The length of the boil water advisories means there are young people in the community who have never known a time when they didn't have to boil their water or drink bottled water, and caused many to move away.

Chevonne Greene, 26, said she can't remember a time when Shoal Lake 40 wasn't under water advisories.

She lives in Kenora, Ont., with her four-month-old baby girl but wants to move back to her home community now.

"For us, today we're just catching up."

Karen Pauls/CBC
Karen Pauls/CBC

The opening of the plant also represents a homecoming for the man hired to run it.

Anthony Green was living in Kenora before moving back with his three-year-old son to take the job as water plant operator.

Karen Pauls/CBC
Karen Pauls/CBC

He said he's been working in the industry for about 10 years, but never thought he'd be able to do so in his home community.

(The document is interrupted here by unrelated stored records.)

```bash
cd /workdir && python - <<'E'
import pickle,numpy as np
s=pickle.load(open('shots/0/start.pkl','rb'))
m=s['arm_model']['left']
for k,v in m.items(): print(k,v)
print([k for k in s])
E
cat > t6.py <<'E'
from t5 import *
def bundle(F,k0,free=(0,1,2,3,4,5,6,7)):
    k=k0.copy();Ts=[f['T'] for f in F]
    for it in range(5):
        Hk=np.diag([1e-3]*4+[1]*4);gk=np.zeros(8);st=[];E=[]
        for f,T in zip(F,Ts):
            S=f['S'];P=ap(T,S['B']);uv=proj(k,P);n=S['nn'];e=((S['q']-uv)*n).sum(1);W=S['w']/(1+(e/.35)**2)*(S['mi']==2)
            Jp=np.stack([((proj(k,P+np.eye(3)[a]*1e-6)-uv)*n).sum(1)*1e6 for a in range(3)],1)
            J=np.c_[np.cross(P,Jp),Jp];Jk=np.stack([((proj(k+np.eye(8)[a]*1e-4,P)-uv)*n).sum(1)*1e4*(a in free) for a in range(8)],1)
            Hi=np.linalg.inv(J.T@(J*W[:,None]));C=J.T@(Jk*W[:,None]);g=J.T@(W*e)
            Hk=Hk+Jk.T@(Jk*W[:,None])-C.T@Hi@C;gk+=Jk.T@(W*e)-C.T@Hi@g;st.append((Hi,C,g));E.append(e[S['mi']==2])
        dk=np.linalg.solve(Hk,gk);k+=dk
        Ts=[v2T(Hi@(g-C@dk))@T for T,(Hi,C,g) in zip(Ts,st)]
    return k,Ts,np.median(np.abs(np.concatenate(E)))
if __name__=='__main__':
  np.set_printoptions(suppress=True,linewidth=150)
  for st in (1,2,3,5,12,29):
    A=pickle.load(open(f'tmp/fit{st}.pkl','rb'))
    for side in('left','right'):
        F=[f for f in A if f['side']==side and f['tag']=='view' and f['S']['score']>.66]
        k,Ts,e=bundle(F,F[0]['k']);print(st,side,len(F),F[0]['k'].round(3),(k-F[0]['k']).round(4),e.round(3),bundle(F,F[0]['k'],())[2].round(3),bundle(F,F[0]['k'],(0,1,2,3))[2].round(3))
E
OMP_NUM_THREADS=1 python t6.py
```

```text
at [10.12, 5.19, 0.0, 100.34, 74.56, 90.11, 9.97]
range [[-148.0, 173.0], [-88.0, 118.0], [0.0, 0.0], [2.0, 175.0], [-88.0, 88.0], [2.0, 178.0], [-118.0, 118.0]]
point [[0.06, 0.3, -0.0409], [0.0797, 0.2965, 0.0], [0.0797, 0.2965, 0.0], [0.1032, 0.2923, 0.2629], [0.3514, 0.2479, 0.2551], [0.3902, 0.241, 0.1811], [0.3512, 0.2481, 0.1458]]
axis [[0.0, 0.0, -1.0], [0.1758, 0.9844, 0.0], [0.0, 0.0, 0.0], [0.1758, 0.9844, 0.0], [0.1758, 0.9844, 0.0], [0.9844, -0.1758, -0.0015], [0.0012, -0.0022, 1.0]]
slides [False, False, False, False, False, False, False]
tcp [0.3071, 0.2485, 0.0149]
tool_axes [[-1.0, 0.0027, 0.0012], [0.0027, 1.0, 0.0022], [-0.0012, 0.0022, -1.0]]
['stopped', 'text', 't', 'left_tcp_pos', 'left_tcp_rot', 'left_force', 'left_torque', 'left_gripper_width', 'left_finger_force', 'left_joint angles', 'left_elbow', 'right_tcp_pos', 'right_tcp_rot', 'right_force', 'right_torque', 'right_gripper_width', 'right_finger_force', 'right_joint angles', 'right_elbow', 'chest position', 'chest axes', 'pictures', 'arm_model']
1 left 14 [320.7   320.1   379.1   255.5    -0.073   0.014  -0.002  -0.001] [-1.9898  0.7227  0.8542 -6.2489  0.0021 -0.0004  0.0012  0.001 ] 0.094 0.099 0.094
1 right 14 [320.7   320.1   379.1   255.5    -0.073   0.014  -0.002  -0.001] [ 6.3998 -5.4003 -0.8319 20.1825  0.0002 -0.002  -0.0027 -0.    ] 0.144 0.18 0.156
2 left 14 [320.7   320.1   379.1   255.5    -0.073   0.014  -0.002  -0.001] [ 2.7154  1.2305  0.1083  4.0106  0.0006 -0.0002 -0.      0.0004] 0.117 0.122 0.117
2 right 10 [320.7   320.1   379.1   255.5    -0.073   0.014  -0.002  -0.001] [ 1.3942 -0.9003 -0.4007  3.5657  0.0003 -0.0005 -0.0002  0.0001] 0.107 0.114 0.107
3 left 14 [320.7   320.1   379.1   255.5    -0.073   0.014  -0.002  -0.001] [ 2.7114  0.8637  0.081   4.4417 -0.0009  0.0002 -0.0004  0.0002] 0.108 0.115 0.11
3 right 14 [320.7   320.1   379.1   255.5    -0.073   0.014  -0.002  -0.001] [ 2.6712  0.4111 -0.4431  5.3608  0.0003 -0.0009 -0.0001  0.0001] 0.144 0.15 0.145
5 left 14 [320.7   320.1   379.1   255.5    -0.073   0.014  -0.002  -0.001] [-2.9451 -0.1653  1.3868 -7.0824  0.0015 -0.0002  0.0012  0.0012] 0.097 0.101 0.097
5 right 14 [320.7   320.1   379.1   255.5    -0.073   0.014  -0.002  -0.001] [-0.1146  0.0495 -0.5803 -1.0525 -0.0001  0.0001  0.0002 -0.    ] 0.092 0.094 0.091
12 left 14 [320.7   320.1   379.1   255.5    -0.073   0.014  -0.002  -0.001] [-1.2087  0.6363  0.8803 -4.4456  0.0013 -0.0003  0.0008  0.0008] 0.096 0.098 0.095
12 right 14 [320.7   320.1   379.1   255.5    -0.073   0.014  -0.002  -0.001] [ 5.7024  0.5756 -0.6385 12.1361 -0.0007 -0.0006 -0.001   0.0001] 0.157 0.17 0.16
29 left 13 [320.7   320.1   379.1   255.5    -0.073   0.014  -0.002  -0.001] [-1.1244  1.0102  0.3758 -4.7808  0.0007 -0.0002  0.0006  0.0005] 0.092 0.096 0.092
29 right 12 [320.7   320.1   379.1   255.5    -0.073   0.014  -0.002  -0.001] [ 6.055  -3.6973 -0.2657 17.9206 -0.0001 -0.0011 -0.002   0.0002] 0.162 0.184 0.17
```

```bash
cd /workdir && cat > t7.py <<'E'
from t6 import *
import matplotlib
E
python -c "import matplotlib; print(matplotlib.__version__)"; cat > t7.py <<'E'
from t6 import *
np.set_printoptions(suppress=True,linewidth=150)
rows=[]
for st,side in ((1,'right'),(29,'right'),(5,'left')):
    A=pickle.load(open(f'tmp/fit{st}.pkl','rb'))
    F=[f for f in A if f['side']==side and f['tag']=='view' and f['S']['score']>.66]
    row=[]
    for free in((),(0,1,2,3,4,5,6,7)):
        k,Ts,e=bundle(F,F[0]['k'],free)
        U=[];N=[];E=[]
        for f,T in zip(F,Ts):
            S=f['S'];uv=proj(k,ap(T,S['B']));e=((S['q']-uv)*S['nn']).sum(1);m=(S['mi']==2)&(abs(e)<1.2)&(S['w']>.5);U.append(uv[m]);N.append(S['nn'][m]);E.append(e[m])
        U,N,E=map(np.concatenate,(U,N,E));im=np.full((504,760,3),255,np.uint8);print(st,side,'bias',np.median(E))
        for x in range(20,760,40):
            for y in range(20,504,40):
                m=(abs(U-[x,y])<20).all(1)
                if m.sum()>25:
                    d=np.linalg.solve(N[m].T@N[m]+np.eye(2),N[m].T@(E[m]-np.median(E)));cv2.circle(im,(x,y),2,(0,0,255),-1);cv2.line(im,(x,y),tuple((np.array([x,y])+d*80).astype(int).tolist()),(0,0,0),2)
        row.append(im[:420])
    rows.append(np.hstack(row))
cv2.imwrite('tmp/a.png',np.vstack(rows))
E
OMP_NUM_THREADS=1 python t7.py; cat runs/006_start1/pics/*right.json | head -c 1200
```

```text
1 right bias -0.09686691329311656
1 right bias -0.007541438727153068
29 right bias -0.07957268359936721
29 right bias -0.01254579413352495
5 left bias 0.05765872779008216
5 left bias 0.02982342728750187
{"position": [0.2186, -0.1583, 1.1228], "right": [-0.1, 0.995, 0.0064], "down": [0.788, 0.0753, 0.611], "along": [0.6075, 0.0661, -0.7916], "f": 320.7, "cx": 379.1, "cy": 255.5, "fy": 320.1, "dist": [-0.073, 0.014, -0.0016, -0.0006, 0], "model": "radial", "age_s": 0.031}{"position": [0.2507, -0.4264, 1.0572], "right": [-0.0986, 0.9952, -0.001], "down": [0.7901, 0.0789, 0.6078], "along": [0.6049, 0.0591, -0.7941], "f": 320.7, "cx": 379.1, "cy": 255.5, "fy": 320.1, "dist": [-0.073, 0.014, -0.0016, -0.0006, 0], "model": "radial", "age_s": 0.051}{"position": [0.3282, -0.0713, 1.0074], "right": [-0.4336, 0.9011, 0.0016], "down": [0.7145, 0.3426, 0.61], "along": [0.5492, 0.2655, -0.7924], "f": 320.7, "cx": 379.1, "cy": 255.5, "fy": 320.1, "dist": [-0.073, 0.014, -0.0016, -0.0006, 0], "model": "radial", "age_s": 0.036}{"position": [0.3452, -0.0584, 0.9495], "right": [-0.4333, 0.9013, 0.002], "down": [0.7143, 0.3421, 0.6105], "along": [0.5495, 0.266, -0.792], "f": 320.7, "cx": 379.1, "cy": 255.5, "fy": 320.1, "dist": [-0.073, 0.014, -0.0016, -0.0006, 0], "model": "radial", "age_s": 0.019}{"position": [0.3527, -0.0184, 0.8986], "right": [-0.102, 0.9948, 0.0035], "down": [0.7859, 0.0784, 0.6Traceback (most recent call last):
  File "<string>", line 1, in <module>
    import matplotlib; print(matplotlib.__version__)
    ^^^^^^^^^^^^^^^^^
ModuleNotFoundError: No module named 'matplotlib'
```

"It's rough not being able to drink our own water, and knowing that hundreds of thousands of people are drinking our water without a care, and we're here stuck with boiled water advisories for the last almost 30 years," he said.

"It just feels amazing that we can finally do all that."

Tyson Koschik/CBC
Tyson Koschik/CBC

Still, many First Nations across Canada are still facing boil water advisories — 32 as of Aug. 28, according to Indigenous Services Canada.

Miller says the Liberals are still committed to meeting their goal of ending all of these advisories, although he can't say by when.